Vick is either in hot pursuit of, or hot flight from, the tomcat; all her four legs are quivering and kicking in a mimic gallop.

"Do you remember," say I, again speaking, and again prefacing my words by an uneasy laugh, "how the boys at home used always to laugh at me, because I never knew how to flirt, nor had any pretty ways? Do you think"—(speaking slowly and hesitatingly)—"that boys—one's brothers, I mean—would be good judges of that sort of thing?"

"As good as any one else's brothers, I suppose," she says, with a low laugh, but still looking puzzled; "but why do you ask?"

"I do not know," reply I, trying to speak carelessly; "it came into my head."

"Has any one been accusing you?" she says, a little curiously, "But no! who could?

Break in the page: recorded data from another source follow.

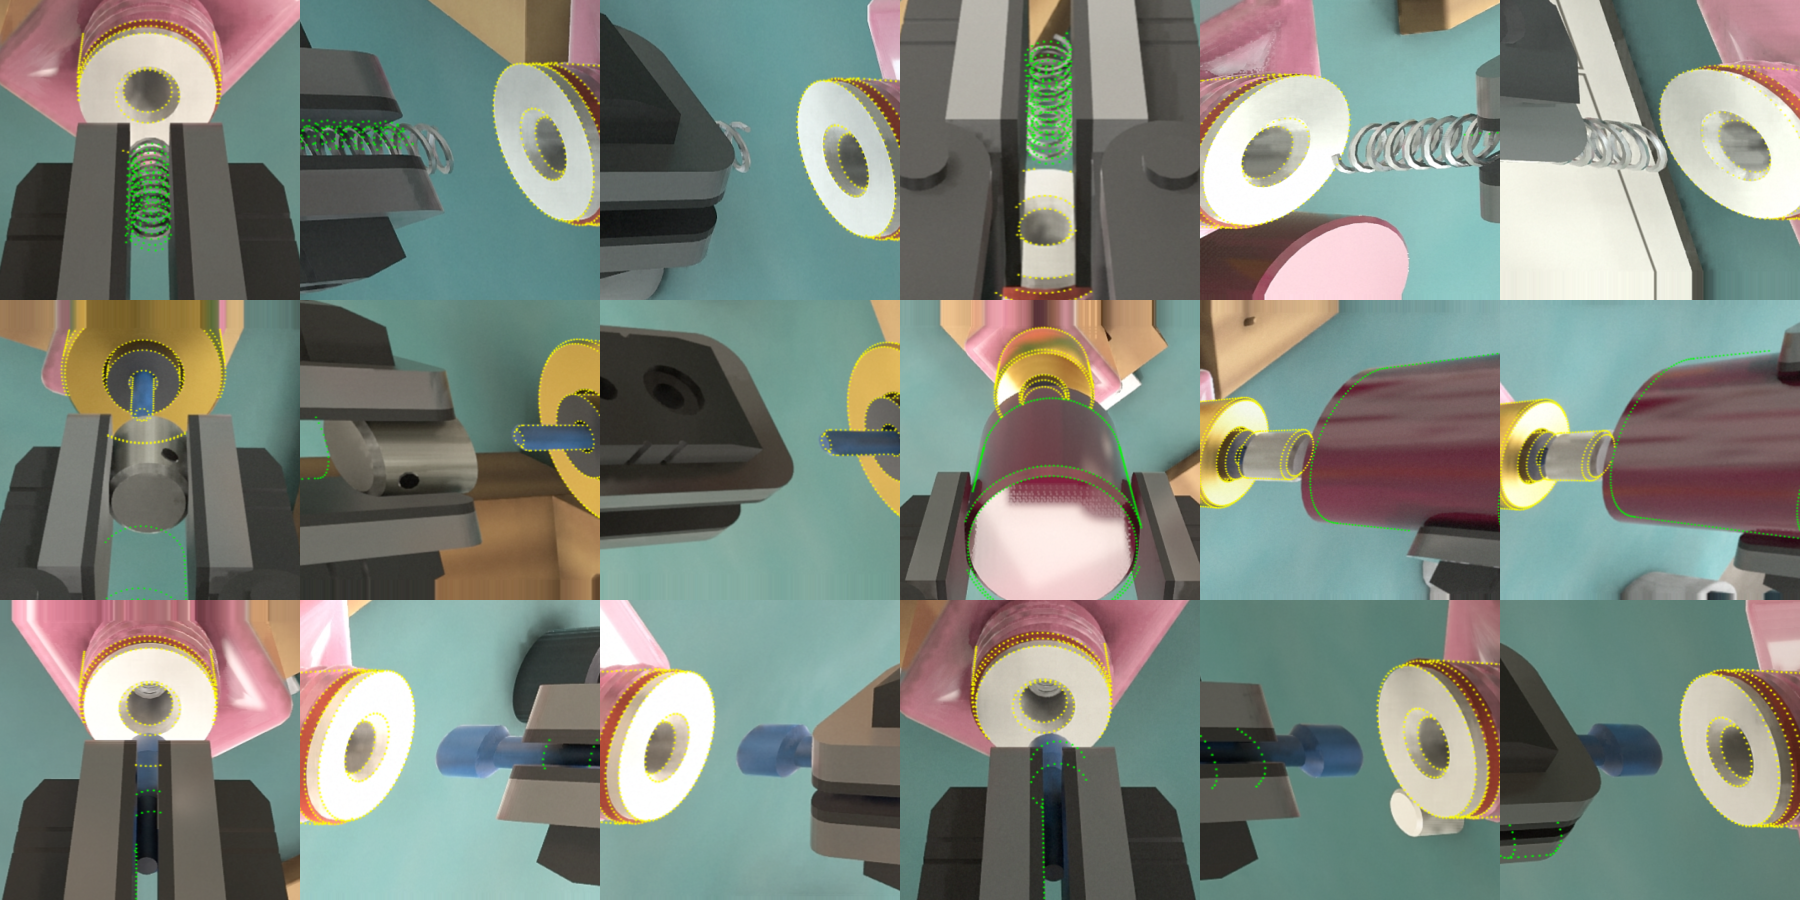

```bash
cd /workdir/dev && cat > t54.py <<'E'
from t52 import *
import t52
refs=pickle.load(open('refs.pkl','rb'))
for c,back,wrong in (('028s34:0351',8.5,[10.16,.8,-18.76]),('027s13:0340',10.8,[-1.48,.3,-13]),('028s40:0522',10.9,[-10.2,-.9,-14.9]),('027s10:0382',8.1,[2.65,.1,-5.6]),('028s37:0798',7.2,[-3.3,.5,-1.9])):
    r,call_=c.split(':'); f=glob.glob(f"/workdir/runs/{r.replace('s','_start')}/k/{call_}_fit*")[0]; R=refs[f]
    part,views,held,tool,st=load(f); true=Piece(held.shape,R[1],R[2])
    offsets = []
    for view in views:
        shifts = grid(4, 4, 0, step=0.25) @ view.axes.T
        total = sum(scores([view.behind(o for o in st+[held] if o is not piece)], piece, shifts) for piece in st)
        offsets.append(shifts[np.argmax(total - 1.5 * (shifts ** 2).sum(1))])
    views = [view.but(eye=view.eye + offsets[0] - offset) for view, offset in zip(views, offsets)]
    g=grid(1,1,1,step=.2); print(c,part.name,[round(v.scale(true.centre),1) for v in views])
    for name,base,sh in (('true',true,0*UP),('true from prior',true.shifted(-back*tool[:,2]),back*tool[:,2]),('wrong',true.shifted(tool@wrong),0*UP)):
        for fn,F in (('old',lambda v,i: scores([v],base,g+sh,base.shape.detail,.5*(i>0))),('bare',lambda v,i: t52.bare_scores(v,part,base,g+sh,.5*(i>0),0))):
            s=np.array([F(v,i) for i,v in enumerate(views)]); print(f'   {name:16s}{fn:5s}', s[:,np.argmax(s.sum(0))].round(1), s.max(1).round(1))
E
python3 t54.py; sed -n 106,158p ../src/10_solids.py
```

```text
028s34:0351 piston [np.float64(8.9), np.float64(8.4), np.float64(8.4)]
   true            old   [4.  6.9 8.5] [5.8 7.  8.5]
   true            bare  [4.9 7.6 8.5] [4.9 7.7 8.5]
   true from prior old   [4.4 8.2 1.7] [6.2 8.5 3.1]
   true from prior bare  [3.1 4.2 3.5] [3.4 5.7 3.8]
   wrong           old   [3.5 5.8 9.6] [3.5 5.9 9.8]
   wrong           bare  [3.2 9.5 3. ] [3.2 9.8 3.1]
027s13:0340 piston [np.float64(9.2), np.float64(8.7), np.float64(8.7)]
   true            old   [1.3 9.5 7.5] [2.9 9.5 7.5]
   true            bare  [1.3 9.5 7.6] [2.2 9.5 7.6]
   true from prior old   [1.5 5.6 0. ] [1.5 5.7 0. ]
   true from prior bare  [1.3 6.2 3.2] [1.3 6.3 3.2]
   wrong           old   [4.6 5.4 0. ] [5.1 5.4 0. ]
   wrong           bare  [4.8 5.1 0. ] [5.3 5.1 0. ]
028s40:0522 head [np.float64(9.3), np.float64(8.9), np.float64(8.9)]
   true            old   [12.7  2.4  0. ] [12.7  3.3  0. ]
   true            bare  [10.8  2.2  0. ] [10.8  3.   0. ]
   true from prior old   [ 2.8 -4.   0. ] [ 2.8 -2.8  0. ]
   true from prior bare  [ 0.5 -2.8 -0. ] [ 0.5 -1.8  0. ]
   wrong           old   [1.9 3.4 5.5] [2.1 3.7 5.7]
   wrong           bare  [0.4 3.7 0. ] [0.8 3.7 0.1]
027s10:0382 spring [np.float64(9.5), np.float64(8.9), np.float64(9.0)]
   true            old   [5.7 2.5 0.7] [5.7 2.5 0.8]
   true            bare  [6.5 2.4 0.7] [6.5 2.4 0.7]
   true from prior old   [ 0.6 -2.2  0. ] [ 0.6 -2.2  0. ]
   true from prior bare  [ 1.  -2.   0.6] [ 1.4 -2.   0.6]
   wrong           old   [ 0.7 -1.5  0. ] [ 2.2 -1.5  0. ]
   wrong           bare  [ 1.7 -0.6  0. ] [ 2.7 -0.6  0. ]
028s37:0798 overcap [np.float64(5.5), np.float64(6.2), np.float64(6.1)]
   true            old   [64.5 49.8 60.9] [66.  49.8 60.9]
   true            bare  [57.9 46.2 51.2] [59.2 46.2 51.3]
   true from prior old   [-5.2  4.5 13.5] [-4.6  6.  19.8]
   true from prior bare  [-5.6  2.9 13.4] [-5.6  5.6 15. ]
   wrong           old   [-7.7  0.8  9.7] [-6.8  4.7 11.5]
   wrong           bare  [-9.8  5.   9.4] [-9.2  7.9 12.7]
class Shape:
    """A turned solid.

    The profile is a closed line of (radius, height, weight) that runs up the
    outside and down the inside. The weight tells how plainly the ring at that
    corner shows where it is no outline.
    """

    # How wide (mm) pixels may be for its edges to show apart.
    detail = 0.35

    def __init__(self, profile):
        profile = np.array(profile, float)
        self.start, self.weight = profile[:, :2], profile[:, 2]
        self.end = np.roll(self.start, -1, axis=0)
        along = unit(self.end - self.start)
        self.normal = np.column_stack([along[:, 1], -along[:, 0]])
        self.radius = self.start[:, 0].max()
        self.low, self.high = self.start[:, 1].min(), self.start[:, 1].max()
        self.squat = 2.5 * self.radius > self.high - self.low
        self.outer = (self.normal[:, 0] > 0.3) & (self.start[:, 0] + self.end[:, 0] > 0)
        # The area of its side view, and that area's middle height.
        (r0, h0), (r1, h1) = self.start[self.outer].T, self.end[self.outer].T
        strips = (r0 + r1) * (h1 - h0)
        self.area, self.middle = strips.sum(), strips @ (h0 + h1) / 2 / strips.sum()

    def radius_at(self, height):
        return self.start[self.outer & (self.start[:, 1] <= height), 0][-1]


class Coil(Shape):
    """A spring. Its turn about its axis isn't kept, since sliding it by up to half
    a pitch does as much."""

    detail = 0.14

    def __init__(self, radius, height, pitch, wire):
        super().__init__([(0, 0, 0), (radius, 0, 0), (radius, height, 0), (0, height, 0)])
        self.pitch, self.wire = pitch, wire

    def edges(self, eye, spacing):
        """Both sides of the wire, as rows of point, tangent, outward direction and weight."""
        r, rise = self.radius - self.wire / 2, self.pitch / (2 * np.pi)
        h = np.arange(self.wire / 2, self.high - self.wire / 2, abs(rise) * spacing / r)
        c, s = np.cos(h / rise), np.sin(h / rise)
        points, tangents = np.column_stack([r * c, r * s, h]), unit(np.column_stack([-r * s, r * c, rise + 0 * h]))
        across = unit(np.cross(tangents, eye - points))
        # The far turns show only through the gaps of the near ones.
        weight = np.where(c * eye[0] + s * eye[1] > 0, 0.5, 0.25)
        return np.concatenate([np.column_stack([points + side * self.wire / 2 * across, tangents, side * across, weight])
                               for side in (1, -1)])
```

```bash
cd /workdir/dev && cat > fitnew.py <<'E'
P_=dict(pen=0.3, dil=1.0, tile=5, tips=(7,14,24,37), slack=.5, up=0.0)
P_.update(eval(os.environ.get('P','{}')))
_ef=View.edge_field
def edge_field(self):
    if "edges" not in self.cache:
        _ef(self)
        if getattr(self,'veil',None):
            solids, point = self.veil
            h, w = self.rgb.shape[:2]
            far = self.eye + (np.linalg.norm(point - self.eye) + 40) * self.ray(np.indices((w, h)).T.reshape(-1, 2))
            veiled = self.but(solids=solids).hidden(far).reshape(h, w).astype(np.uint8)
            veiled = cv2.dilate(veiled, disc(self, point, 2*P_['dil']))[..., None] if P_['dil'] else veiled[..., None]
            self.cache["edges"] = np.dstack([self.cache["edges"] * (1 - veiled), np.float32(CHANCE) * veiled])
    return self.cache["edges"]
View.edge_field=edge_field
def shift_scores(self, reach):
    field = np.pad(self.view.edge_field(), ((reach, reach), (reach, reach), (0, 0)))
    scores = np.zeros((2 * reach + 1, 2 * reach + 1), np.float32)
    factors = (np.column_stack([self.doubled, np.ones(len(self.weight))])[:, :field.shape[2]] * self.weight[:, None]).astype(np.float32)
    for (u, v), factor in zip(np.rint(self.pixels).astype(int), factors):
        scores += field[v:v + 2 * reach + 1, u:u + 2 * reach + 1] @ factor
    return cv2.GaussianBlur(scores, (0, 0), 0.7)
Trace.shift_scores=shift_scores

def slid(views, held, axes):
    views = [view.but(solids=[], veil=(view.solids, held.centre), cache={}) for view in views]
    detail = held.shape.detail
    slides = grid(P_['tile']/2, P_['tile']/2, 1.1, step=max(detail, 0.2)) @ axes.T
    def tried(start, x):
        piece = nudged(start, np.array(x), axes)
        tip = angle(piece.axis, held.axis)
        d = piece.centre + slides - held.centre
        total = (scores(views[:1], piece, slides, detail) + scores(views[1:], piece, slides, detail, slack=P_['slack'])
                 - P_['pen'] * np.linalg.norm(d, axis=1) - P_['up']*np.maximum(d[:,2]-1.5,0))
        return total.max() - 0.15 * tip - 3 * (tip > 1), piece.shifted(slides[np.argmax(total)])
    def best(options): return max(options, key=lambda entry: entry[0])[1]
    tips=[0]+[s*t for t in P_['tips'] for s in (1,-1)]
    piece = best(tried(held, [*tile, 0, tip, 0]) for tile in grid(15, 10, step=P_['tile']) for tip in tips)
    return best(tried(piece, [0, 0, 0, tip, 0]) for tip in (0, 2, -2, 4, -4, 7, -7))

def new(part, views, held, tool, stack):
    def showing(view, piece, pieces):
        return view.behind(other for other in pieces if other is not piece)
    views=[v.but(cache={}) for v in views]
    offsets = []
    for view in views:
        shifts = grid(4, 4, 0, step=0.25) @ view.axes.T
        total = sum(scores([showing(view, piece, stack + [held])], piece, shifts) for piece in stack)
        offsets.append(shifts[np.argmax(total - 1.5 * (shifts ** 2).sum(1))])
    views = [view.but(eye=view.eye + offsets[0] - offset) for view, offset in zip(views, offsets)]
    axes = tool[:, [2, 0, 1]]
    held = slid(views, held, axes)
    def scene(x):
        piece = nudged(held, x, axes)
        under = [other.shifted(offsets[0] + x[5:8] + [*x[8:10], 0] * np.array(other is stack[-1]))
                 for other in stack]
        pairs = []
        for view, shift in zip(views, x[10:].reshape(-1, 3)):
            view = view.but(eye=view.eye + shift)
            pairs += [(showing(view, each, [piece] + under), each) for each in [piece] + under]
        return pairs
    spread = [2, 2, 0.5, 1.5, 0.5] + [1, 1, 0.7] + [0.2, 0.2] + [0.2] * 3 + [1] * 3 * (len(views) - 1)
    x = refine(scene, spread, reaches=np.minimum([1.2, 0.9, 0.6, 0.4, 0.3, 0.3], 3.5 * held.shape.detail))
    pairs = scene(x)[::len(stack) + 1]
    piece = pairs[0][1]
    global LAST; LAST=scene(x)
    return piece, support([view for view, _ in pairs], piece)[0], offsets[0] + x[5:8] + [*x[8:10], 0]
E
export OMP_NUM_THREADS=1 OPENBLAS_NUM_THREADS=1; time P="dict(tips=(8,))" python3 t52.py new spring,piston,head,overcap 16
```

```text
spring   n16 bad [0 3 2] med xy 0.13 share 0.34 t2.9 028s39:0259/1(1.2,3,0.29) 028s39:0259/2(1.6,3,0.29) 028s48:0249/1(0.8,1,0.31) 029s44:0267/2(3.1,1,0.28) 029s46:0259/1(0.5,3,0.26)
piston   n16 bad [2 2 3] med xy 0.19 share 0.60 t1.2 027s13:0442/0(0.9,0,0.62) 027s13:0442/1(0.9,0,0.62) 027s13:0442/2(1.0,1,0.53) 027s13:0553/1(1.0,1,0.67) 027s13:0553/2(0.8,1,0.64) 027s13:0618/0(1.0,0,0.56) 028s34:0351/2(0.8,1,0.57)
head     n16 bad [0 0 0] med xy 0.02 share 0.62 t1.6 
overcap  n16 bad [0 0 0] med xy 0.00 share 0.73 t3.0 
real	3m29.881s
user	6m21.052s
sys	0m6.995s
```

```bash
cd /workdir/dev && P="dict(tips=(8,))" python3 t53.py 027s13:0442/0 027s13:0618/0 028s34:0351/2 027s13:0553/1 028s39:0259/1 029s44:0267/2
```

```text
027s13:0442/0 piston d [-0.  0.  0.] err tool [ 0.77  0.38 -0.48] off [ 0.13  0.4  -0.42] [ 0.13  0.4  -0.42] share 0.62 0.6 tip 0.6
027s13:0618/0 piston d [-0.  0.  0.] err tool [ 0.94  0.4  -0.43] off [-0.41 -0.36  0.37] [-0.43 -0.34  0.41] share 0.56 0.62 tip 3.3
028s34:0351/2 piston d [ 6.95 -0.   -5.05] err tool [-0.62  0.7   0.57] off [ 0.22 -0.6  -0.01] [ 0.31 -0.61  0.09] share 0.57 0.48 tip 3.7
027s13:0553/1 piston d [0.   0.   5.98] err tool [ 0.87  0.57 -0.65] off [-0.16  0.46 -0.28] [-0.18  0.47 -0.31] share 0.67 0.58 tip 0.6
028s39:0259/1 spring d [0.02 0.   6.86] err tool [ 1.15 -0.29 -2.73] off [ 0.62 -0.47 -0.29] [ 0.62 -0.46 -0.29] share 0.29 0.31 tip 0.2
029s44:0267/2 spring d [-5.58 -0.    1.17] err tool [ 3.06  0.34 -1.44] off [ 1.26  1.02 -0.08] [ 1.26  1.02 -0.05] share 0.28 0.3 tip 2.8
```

You have seen no one, not even—"

"No, no!" interrupt I, shrinking from the sound of the name that I know is coming; "of course not; no one!"

The clock strikes eleven, and wakes Vick. Barbara rises, rolls up her knitting, and, going over to the fireplace, stands with one white elbow resting on the chimney-piece, and slender neck drooped, pensively gazing at the low fire.

"Do you know," she says, with a half-confused smile, that is also tinged with a little anxiety, "I have been thinking—it is the first time for three months that he has not been here at all, either in the morning, the afternoon, or the evening!"

"Is it?" say I, slightly shivering.

"I think," she says, with a rather embarrassed laugh, "that he must have heard you were out, and that that was why he did not come. You know I always tell you that he likes you best."